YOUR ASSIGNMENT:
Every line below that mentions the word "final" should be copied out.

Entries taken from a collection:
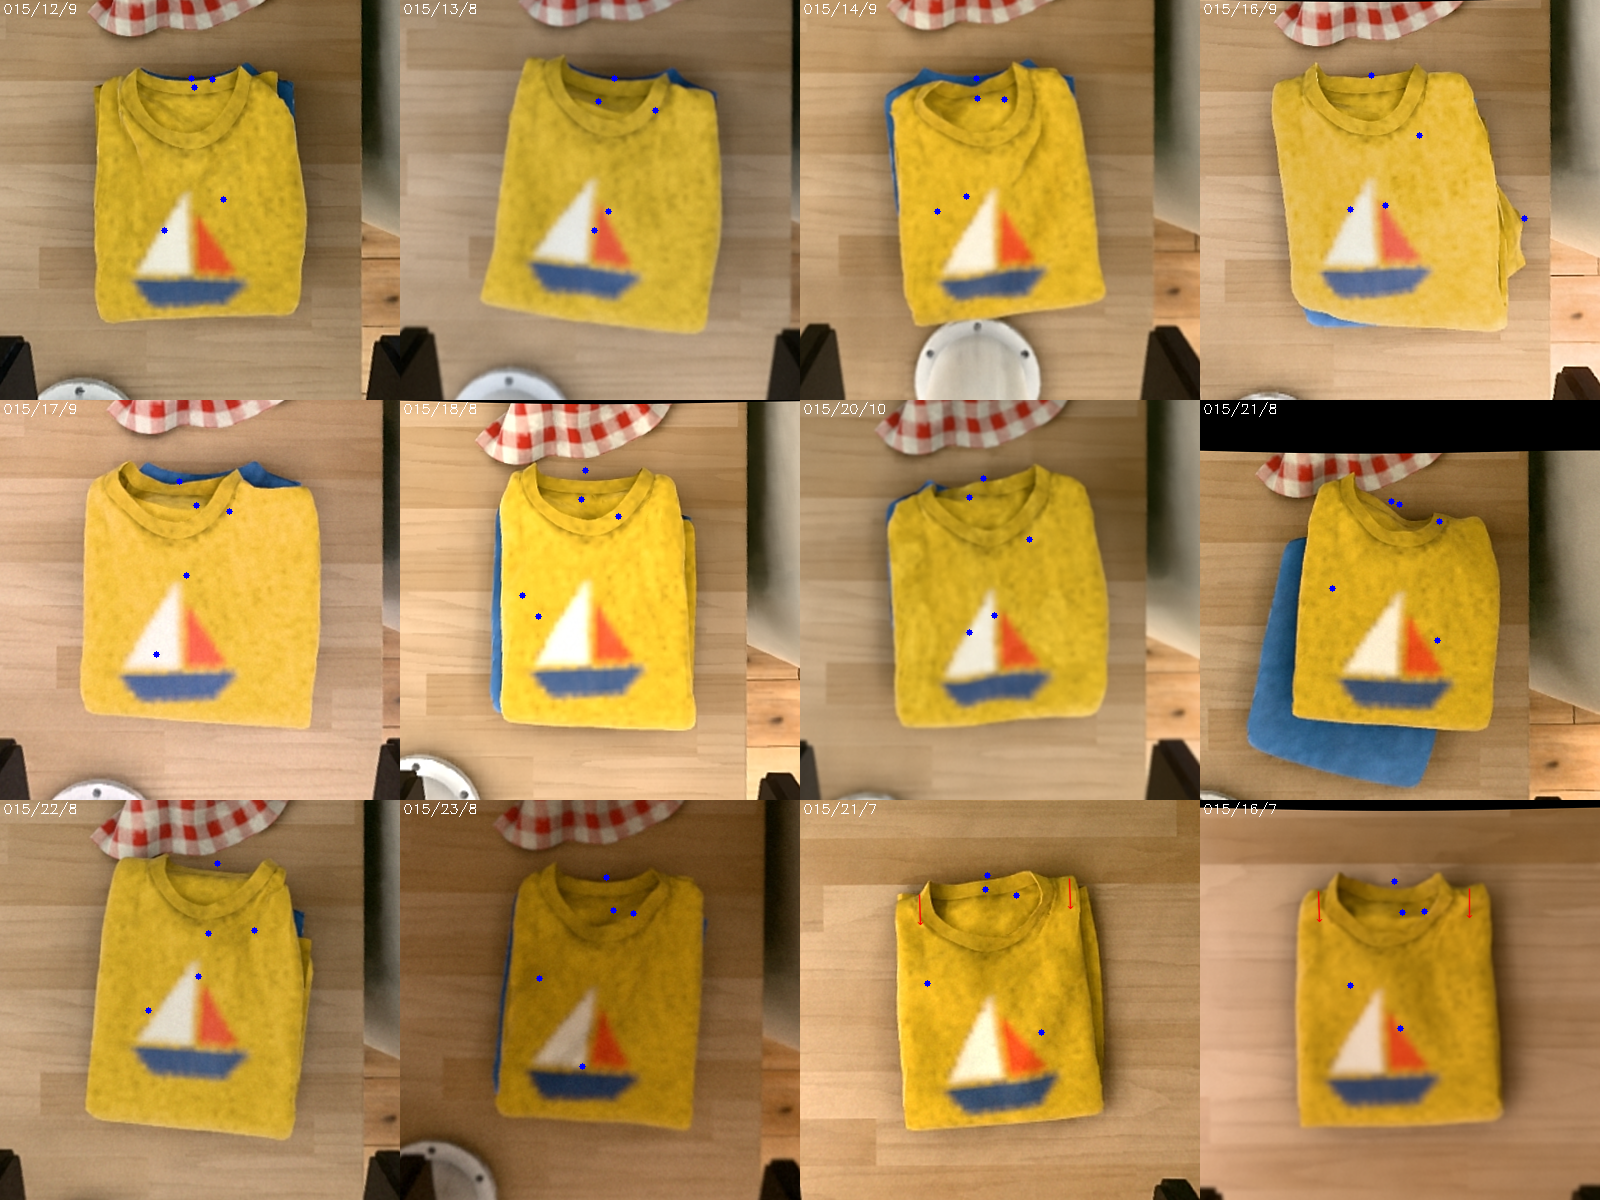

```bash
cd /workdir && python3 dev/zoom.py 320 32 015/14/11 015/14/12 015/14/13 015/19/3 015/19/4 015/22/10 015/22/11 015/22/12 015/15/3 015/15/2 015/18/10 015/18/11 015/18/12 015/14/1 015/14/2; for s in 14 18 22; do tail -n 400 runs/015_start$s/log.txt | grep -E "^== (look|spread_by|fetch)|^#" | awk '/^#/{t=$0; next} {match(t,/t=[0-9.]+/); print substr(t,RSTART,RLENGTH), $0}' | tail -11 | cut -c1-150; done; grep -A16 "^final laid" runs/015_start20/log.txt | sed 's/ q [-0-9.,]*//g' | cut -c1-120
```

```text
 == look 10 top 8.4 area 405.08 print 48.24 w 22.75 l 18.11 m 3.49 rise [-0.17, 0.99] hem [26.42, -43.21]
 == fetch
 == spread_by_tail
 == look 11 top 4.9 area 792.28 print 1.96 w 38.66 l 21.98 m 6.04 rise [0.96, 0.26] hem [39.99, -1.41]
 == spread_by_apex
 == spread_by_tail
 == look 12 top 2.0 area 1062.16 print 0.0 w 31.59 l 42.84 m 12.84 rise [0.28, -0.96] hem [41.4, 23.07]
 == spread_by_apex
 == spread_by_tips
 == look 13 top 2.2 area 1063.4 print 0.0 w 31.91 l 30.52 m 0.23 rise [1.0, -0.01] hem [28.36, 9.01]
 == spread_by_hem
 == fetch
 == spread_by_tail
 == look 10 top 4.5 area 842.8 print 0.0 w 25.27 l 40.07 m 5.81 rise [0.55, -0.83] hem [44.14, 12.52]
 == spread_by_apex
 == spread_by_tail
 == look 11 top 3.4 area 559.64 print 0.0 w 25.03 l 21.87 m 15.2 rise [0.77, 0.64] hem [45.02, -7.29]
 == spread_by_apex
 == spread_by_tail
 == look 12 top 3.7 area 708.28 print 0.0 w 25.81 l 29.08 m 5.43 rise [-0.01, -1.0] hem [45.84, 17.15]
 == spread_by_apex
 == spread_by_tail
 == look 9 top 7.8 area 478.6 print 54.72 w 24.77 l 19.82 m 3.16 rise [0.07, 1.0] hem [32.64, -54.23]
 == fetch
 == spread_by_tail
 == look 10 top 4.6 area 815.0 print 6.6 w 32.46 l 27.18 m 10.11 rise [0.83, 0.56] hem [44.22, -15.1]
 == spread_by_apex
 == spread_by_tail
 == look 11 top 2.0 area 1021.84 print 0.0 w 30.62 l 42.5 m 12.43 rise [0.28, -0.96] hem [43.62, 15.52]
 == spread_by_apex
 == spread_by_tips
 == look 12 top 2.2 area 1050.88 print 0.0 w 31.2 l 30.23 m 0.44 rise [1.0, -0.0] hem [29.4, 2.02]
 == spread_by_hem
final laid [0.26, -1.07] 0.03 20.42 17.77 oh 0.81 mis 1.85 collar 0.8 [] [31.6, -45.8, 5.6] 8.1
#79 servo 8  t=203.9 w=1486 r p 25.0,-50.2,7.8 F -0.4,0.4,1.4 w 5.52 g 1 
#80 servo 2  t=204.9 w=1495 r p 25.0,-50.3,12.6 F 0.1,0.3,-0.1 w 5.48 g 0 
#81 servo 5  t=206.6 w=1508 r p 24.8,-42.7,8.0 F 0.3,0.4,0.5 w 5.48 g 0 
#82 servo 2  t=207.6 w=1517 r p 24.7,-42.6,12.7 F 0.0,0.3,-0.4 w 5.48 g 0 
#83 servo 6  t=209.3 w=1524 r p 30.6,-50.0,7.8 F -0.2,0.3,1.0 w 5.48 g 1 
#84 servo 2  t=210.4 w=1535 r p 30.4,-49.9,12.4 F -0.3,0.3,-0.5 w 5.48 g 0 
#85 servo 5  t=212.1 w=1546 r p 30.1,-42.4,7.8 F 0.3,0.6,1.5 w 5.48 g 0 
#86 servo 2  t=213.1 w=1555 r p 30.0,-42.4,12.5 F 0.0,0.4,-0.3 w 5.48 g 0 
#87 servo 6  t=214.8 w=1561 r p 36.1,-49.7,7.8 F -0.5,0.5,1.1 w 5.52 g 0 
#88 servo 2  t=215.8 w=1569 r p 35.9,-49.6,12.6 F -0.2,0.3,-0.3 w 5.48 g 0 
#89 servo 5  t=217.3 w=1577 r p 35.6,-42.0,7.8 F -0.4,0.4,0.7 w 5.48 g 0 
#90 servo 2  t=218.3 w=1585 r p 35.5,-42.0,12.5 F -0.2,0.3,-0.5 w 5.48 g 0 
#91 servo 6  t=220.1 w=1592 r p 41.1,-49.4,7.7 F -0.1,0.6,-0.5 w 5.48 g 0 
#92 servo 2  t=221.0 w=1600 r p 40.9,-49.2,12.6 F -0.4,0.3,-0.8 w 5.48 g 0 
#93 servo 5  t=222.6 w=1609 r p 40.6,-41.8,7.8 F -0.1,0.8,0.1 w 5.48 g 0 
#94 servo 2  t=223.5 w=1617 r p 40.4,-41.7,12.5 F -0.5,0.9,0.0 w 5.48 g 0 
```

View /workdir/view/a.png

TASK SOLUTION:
cd /workdir && python3 dev/zoom.py 320 32 015/14/11 015/14/12 015/14/13 015/19/3 015/19/4 015/22/10 015/22/11 015/22/12 015/15/3 015/15/2 015/18/10 015/18/11 015/18/12 015/14/1 015/14/2; for s in 14 18 22; do tail -n 400 runs/015_start$s/log.txt | grep -E "^== (look|spread_by|fetch)|^#" | awk '/^#/{t=$0; next} {match(t,/t=[0-9.]+/); print substr(t,RSTART,RLENGTH), $0}' | tail -11 | cut -c1-150; done; grep -A16 "^final laid" runs/015_start20/log.txt | sed 's/ q [-0-9.,]*//g' | cut -c1-120
final laid [0.26, -1.07] 0.03 20.42 17.77 oh 0.81 mis 1.85 collar 0.8 [] [31.6, -45.8, 5.6] 8.1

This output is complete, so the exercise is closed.